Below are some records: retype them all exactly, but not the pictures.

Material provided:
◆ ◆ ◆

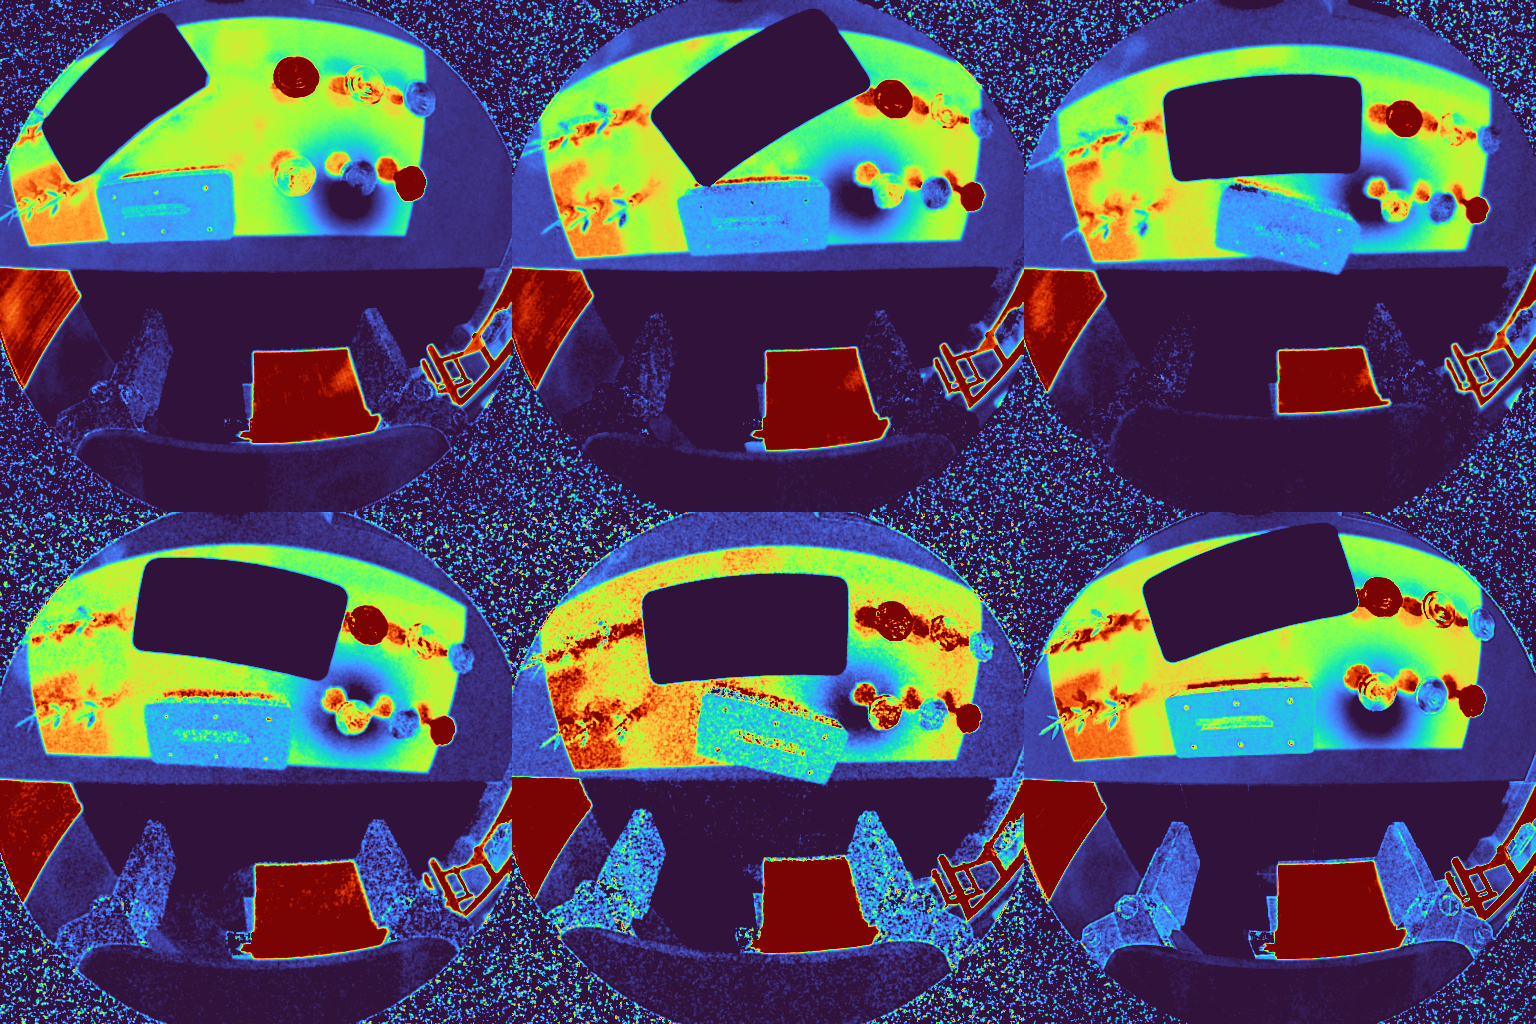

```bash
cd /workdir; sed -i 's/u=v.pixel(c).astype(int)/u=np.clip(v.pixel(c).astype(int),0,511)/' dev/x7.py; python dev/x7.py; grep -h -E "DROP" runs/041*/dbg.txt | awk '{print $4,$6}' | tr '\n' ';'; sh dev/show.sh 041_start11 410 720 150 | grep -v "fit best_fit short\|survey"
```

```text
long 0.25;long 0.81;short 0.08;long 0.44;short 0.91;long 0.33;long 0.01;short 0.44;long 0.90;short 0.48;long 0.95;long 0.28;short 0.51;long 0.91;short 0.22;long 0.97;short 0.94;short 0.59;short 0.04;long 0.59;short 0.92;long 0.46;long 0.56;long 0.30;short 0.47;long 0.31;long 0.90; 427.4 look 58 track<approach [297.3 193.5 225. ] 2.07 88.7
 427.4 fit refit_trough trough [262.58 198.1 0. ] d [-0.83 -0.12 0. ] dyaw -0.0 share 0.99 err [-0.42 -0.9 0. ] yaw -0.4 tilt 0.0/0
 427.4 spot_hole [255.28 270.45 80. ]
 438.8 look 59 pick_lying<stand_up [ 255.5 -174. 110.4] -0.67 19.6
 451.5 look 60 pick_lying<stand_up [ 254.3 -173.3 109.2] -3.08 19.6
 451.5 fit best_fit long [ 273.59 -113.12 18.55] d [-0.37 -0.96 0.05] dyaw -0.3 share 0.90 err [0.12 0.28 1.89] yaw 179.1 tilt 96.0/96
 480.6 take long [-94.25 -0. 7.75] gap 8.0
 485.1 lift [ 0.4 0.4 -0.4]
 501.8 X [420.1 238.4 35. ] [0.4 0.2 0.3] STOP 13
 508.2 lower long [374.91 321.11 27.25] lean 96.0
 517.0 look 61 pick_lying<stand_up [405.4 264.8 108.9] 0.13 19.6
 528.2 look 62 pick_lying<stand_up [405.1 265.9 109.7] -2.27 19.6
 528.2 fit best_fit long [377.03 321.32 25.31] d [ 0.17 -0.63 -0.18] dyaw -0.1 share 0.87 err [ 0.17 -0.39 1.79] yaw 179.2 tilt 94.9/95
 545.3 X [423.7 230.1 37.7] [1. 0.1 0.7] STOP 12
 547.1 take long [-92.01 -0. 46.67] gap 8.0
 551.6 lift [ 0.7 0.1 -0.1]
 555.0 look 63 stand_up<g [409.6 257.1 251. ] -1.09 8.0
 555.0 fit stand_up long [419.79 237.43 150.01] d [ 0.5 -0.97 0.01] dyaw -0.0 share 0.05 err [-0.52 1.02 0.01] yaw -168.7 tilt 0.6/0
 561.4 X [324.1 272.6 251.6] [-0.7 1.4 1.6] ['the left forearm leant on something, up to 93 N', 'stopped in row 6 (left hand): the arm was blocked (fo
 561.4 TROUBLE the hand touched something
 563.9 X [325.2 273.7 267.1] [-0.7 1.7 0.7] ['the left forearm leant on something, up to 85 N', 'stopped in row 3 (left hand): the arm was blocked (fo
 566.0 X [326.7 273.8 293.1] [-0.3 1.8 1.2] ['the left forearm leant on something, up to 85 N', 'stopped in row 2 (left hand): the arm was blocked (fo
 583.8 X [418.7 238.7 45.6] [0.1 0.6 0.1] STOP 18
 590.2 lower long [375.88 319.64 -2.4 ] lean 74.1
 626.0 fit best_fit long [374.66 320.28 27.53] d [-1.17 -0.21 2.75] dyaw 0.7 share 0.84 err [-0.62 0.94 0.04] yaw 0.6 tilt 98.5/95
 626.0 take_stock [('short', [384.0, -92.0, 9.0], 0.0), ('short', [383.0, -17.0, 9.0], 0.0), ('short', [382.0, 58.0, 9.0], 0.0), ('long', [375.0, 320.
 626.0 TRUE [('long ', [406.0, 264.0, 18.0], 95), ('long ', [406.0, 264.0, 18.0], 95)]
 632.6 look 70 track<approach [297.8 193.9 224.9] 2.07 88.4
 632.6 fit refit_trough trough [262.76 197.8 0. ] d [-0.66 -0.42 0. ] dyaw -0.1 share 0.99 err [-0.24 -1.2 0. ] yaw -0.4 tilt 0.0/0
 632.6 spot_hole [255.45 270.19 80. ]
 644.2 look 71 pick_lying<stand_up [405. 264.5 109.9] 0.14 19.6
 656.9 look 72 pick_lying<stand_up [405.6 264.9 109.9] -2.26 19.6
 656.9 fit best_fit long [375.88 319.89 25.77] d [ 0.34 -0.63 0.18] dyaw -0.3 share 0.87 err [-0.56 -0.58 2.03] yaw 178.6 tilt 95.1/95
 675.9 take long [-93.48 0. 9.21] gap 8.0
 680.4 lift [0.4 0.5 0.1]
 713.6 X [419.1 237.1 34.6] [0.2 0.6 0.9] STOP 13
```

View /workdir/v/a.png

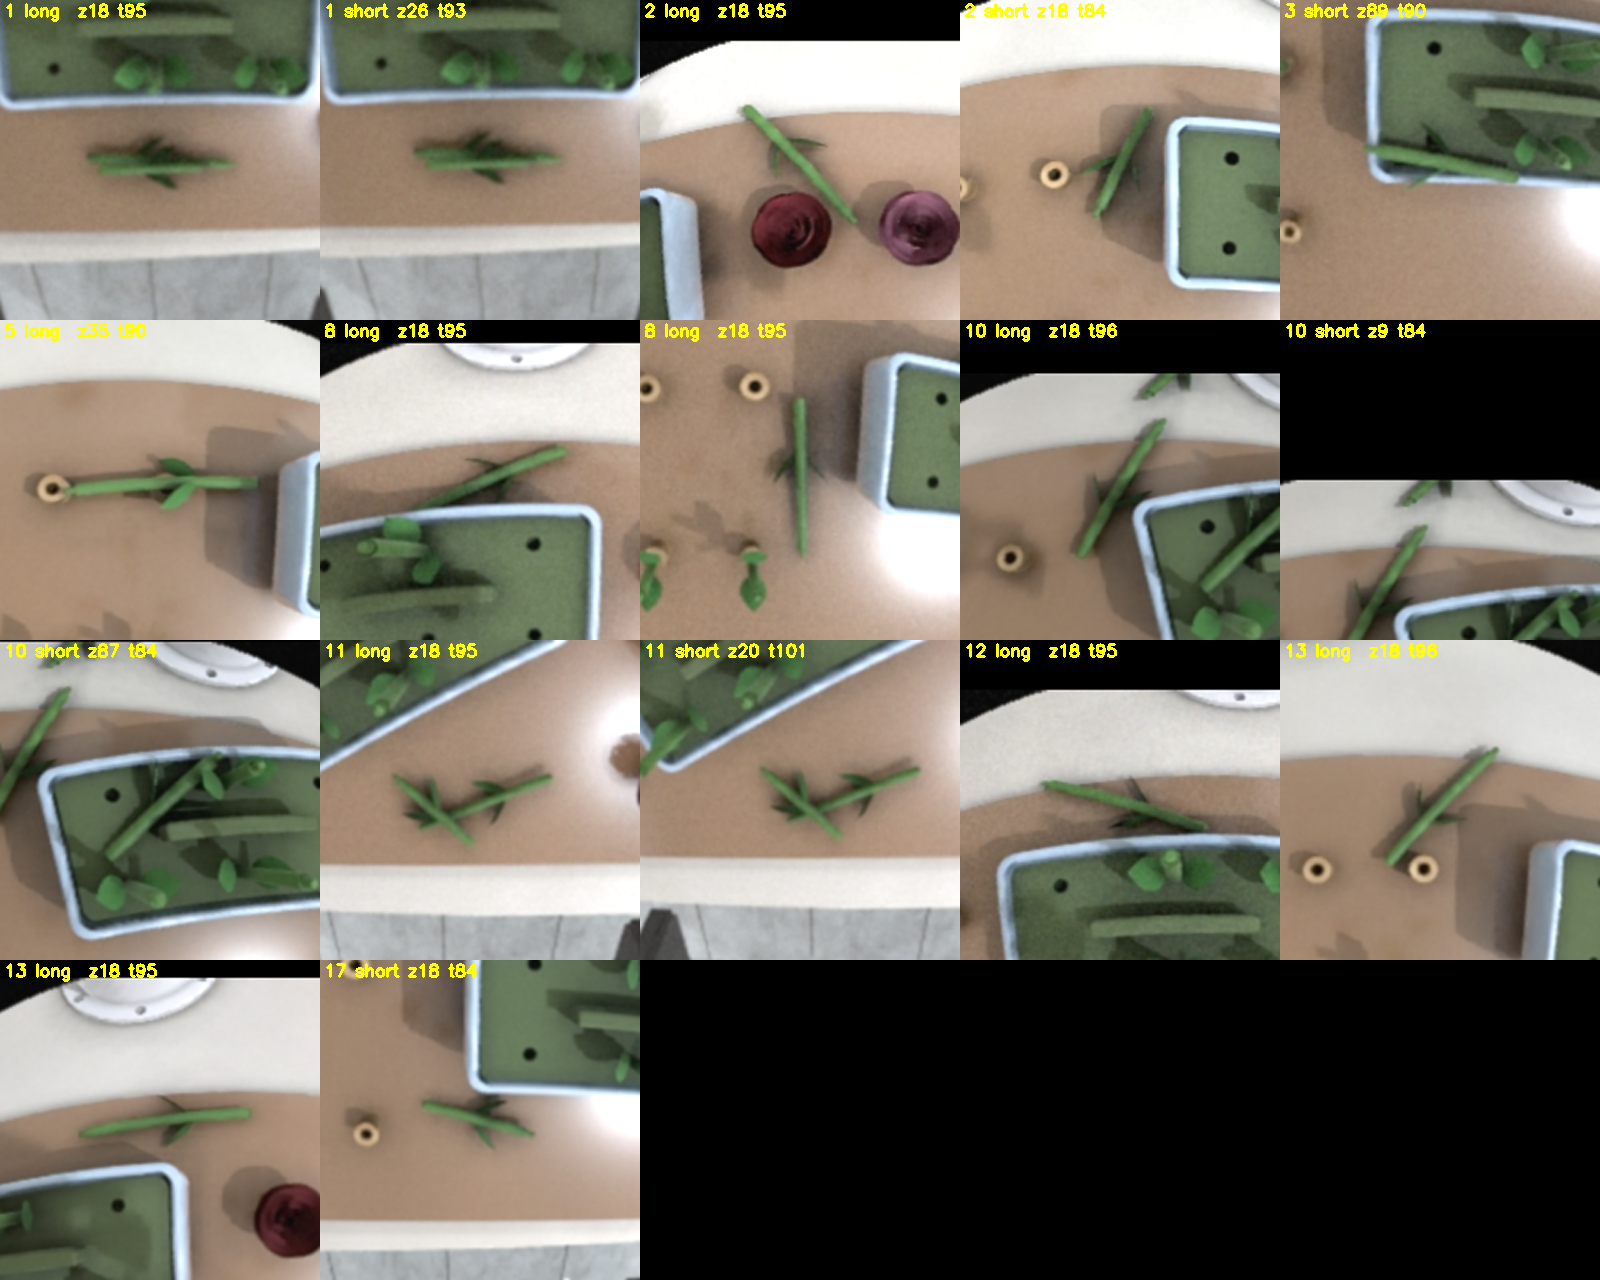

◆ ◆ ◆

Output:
```bash
cd /workdir; sed -i 's/u=v.pixel(c).astype(int)/u=np.clip(v.pixel(c).astype(int),0,511)/' dev/x7.py; python dev/x7.py; grep -h -E "DROP" runs/041*/dbg.txt | awk '{print $4,$6}' | tr '\n' ';'; sh dev/show.sh 041_start11 410 720 150 | grep -v "fit best_fit short\|survey"
```

```text
long 0.25;long 0.81;short 0.08;long 0.44;short 0.91;long 0.33;long 0.01;short 0.44;long 0.90;short 0.48;long 0.95;long 0.28;short 0.51;long 0.91;short 0.22;long 0.97;short 0.94;short 0.59;short 0.04;long 0.59;short 0.92;long 0.46;long 0.56;long 0.30;short 0.47;long 0.31;long 0.90; 427.4 look 58 track<approach [297.3 193.5 225. ] 2.07 88.7
 427.4 fit refit_trough trough [262.58 198.1 0. ] d [-0.83 -0.12 0. ] dyaw -0.0 share 0.99 err [-0.42 -0.9 0. ] yaw -0.4 tilt 0.0/0
 427.4 spot_hole [255.28 270.45 80. ]
 438.8 look 59 pick_lying<stand_up [ 255.5 -174. 110.4] -0.67 19.6
 451.5 look 60 pick_lying<stand_up [ 254.3 -173.3 109.2] -3.08 19.6
 451.5 fit best_fit long [ 273.59 -113.12 18.55] d [-0.37 -0.96 0.05] dyaw -0.3 share 0.90 err [0.12 0.28 1.89] yaw 179.1 tilt 96.0/96
 480.6 take long [-94.25 -0. 7.75] gap 8.0
 485.1 lift [ 0.4 0.4 -0.4]
 501.8 X [420.1 238.4 35. ] [0.4 0.2 0.3] STOP 13
 508.2 lower long [374.91 321.11 27.25] lean 96.0
 517.0 look 61 pick_lying<stand_up [405.4 264.8 108.9] 0.13 19.6
 528.2 look 62 pick_lying<stand_up [405.1 265.9 109.7] -2.27 19.6
 528.2 fit best_fit long [377.03 321.32 25.31] d [ 0.17 -0.63 -0.18] dyaw -0.1 share 0.87 err [ 0.17 -0.39 1.79] yaw 179.2 tilt 94.9/95
 545.3 X [423.7 230.1 37.7] [1. 0.1 0.7] STOP 12
 547.1 take long [-92.01 -0. 46.67] gap 8.0
 551.6 lift [ 0.7 0.1 -0.1]
 555.0 look 63 stand_up<g [409.6 257.1 251. ] -1.09 8.0
 555.0 fit stand_up long [419.79 237.43 150.01] d [ 0.5 -0.97 0.01] dyaw -0.0 share 0.05 err [-0.52 1.02 0.01] yaw -168.7 tilt 0.6/0
 561.4 X [324.1 272.6 251.6] [-0.7 1.4 1.6] ['the left forearm leant on something, up to 93 N', 'stopped in row 6 (left hand): the arm was blocked (fo
 561.4 TROUBLE the hand touched something
 563.9 X [325.2 273.7 267.1] [-0.7 1.7 0.7] ['the left forearm leant on something, up to 85 N', 'stopped in row 3 (left hand): the arm was blocked (fo
 566.0 X [326.7 273.8 293.1] [-0.3 1.8 1.2] ['the left forearm leant on something, up to 85 N', 'stopped in row 2 (left hand): the arm was blocked (fo
 583.8 X [418.7 238.7 45.6] [0.1 0.6 0.1] STOP 18
 590.2 lower long [375.88 319.64 -2.4 ] lean 74.1
 626.0 fit best_fit long [374.66 320.28 27.53] d [-1.17 -0.21 2.75] dyaw 0.7 share 0.84 err [-0.62 0.94 0.04] yaw 0.6 tilt 98.5/95
 626.0 take_stock [('short', [384.0, -92.0, 9.0], 0.0), ('short', [383.0, -17.0, 9.0], 0.0), ('short', [382.0, 58.0, 9.0], 0.0), ('long', [375.0, 320.
 626.0 TRUE [('long ', [406.0, 264.0, 18.0], 95), ('long ', [406.0, 264.0, 18.0], 95)]
 632.6 look 70 track<approach [297.8 193.9 224.9] 2.07 88.4
 632.6 fit refit_trough trough [262.76 197.8 0. ] d [-0.66 -0.42 0. ] dyaw -0.1 share 0.99 err [-0.24 -1.2 0. ] yaw -0.4 tilt 0.0/0
 632.6 spot_hole [255.45 270.19 80. ]
 644.2 look 71 pick_lying<stand_up [405. 264.5 109.9] 0.14 19.6
 656.9 look 72 pick_lying<stand_up [405.6 264.9 109.9] -2.26 19.6
 656.9 fit best_fit long [375.88 319.89 25.77] d [ 0.34 -0.63 0.18] dyaw -0.3 share 0.87 err [-0.56 -0.58 2.03] yaw 178.6 tilt 95.1/95
 675.9 take long [-93.48 0. 9.21] gap 8.0
 680.4 lift [0.4 0.5 0.1]
 713.6 X [419.1 237.1 34.6] [0.2 0.6 0.9] STOP 13
```

View /workdir/v/a.png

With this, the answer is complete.